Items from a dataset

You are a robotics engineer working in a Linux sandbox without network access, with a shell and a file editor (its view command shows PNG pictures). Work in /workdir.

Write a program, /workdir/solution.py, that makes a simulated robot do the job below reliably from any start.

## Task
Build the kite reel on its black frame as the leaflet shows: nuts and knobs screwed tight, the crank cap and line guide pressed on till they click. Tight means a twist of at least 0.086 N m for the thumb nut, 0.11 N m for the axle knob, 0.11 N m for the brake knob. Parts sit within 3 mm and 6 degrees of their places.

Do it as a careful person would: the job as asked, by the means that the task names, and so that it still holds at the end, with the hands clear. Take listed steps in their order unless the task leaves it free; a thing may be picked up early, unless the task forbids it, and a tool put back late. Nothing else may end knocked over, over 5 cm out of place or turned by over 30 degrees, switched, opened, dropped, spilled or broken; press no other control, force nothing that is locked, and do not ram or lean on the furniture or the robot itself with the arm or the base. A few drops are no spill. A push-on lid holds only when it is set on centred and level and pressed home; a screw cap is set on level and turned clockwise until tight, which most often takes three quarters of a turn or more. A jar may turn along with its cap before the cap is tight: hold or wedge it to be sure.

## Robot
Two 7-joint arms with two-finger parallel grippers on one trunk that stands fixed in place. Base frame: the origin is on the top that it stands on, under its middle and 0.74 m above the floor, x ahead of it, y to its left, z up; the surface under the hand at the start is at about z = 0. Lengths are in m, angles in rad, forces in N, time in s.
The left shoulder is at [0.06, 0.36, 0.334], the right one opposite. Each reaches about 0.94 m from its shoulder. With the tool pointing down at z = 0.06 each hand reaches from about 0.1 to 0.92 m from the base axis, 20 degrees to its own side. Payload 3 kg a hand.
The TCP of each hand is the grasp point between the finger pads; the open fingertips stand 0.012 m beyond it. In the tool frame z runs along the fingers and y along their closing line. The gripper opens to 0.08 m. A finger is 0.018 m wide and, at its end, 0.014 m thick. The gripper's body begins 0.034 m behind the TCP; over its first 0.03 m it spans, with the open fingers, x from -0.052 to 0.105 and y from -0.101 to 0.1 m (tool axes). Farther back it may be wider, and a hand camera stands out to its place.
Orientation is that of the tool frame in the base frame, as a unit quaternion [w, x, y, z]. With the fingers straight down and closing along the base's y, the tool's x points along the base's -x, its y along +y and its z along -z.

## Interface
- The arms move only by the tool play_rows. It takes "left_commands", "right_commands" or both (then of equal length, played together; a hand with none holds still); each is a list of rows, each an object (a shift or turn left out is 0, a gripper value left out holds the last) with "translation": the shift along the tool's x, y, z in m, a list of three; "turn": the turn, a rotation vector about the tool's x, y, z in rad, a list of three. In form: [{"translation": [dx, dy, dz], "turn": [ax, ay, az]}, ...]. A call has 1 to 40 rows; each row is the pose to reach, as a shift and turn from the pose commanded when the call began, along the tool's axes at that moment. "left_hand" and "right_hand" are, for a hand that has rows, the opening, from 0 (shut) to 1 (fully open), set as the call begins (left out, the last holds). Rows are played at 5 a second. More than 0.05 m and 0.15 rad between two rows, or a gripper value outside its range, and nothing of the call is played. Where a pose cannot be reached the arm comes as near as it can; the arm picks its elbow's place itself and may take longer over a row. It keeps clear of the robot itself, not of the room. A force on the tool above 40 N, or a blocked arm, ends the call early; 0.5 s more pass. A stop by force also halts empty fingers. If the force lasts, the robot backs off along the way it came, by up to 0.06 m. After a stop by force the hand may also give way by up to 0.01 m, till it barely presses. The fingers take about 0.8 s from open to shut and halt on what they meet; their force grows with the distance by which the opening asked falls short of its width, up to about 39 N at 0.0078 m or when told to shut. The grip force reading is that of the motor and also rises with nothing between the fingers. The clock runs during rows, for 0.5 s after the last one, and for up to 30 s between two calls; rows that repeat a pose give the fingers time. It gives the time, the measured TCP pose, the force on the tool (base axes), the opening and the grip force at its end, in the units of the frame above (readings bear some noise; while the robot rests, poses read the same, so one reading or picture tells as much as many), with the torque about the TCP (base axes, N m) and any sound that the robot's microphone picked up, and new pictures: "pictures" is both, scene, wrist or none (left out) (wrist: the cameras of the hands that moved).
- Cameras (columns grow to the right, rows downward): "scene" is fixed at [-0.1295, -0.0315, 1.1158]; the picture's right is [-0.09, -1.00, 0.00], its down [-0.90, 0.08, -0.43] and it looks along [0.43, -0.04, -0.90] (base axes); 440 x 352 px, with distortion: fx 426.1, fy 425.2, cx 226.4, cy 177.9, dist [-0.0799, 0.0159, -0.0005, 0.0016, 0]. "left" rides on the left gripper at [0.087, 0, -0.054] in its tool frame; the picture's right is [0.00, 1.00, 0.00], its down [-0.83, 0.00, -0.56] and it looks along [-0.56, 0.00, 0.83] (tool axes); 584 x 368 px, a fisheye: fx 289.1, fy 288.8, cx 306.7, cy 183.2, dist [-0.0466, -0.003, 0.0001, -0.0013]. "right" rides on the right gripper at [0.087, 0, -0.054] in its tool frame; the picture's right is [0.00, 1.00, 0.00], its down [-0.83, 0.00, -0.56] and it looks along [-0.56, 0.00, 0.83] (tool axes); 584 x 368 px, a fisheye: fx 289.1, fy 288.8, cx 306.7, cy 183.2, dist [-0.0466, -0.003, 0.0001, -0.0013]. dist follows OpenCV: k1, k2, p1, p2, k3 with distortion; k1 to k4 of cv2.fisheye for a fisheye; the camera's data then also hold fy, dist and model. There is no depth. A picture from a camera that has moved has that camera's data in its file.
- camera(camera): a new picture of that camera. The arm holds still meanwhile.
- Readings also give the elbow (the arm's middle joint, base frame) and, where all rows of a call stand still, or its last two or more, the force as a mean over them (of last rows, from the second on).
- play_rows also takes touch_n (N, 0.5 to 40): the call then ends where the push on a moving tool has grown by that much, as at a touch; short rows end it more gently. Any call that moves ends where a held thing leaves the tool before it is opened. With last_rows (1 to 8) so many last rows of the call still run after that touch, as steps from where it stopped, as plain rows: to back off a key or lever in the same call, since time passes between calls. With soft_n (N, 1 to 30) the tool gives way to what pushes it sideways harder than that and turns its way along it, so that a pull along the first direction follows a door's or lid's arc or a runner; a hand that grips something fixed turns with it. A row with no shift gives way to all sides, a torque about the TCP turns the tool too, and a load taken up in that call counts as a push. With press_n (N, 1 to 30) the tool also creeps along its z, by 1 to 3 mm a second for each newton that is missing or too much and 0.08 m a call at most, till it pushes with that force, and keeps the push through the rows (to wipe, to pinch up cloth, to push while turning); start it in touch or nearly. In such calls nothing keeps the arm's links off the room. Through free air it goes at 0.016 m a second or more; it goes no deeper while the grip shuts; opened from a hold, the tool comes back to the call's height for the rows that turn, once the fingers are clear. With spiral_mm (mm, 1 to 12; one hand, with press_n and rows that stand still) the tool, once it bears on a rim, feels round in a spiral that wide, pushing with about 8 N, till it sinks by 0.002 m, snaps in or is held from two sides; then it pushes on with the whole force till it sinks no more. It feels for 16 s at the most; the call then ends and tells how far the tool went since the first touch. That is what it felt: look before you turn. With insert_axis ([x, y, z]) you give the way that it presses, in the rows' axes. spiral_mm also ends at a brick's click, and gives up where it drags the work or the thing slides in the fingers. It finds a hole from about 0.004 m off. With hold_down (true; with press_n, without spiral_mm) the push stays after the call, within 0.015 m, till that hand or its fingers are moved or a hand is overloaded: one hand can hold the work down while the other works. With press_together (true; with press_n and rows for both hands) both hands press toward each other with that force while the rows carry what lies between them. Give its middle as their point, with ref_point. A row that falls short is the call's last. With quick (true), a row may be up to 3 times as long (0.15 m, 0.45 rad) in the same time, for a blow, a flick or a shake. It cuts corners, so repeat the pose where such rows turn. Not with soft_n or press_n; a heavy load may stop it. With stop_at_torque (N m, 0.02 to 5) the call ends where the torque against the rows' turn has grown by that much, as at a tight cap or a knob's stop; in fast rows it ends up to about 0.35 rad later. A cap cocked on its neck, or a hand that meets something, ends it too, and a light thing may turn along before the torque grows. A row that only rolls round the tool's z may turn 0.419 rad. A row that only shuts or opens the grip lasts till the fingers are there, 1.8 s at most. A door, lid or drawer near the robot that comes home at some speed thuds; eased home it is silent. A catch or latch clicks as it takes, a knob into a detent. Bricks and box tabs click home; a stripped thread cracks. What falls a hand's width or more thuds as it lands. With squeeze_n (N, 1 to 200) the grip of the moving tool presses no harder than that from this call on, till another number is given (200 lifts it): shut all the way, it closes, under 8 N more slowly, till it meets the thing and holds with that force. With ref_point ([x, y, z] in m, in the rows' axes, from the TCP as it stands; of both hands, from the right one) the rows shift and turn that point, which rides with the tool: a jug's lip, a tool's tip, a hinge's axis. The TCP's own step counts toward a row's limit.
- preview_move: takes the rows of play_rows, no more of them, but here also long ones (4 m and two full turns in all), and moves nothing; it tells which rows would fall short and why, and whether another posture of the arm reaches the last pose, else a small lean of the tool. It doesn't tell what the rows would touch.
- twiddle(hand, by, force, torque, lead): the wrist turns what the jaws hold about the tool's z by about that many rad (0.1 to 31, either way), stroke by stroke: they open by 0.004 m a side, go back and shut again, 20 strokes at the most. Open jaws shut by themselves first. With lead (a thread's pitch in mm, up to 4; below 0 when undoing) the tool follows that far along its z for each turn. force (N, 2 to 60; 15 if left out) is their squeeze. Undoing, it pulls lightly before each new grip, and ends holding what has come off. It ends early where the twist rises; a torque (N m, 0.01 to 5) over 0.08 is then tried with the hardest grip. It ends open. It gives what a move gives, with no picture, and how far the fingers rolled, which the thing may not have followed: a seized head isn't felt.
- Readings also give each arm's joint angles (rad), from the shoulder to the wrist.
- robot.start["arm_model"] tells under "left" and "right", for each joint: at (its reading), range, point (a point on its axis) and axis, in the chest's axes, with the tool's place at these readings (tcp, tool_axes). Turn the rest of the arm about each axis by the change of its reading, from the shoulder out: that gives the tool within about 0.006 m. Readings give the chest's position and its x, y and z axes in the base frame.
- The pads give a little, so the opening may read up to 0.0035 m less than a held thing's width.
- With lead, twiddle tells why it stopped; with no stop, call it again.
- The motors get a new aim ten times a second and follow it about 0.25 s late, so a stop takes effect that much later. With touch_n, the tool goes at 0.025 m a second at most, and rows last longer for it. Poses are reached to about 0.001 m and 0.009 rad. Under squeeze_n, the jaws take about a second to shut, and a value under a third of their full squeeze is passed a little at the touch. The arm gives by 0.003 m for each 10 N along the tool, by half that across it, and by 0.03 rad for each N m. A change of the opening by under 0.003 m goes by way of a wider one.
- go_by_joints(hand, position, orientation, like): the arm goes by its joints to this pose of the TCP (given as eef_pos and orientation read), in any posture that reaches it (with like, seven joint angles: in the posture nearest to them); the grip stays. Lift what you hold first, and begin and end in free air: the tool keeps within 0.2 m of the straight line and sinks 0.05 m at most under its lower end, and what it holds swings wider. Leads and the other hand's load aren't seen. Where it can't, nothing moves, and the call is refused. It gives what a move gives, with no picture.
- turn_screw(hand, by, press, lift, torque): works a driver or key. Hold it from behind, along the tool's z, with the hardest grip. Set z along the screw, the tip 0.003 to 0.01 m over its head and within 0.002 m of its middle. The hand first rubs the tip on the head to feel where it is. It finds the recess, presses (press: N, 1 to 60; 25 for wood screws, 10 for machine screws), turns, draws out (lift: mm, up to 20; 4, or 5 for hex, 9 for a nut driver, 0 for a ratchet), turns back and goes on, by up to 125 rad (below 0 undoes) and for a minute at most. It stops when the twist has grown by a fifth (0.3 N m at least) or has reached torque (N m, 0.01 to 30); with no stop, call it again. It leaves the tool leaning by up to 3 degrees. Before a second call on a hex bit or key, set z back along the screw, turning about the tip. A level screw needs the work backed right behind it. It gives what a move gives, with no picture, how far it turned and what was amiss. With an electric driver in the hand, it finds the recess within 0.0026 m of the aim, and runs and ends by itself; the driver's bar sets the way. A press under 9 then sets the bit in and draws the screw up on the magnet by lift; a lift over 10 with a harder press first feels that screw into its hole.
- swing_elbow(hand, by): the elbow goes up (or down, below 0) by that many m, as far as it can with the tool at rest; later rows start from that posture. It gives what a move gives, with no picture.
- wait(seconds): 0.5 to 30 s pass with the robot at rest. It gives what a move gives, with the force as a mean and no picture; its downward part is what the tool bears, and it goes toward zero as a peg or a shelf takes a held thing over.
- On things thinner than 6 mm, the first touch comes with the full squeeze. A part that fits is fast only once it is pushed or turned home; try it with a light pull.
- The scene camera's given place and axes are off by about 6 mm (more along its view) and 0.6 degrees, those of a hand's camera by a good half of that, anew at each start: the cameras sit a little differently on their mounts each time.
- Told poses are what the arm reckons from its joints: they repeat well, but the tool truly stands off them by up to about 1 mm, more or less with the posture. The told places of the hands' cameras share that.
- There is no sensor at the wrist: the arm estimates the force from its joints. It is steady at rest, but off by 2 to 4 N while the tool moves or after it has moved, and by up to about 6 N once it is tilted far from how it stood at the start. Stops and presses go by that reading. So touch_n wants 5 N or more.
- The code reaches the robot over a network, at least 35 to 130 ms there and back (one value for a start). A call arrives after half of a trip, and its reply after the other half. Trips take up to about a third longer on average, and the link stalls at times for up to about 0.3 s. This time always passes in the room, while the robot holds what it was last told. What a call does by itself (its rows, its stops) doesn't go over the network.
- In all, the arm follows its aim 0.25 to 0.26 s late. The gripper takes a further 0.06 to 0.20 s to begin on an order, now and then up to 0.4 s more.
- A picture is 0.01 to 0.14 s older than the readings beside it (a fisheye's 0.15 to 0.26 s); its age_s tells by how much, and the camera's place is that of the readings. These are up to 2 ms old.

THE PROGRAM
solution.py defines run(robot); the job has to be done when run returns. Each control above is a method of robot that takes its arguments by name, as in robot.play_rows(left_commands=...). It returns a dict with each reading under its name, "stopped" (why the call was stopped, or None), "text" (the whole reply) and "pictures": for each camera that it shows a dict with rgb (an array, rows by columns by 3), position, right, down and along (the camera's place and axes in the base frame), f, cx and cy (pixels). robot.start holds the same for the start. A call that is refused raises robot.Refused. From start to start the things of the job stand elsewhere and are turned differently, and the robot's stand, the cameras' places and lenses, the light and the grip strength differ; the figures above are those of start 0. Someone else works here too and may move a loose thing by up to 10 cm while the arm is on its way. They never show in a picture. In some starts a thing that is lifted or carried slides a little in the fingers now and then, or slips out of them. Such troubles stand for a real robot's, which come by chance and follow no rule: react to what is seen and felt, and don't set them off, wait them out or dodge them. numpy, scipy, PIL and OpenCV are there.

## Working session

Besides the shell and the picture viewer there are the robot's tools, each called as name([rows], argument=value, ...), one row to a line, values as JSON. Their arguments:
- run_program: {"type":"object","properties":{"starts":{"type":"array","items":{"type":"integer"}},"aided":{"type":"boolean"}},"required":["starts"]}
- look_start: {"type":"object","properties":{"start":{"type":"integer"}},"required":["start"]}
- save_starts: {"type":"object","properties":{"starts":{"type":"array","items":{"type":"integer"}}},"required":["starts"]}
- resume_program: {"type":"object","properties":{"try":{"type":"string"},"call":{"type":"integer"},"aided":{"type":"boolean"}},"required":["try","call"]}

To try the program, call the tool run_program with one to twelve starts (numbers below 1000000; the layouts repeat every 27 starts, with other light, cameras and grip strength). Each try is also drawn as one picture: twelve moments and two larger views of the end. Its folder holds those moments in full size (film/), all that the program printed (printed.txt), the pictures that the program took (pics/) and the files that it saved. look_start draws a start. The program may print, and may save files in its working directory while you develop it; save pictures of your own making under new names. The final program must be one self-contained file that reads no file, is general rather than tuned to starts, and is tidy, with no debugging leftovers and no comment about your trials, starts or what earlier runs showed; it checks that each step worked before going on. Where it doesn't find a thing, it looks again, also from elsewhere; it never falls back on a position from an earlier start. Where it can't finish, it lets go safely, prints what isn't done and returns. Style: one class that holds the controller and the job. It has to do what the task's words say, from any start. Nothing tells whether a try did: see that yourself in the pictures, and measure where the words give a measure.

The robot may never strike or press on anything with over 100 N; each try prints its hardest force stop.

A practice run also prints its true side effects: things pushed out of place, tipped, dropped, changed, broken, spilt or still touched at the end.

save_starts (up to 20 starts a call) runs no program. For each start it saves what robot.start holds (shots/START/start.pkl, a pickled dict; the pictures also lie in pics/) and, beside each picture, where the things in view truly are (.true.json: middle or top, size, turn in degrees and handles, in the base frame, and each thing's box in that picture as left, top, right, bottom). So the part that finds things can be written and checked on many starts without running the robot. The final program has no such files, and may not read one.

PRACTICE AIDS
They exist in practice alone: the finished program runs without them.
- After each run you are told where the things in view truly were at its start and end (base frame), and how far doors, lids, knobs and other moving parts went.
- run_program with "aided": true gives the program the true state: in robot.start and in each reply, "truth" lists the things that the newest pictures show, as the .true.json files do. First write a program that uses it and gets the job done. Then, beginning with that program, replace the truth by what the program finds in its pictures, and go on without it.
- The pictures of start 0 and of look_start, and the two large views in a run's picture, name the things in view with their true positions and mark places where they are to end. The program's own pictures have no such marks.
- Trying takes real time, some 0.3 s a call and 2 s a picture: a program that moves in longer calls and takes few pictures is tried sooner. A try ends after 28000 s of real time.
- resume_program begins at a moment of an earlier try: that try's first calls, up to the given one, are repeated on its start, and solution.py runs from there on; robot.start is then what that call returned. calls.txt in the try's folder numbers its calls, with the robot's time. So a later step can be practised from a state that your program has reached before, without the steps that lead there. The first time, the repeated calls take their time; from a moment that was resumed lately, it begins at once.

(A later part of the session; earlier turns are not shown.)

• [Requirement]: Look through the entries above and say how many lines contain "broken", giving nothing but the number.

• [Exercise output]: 2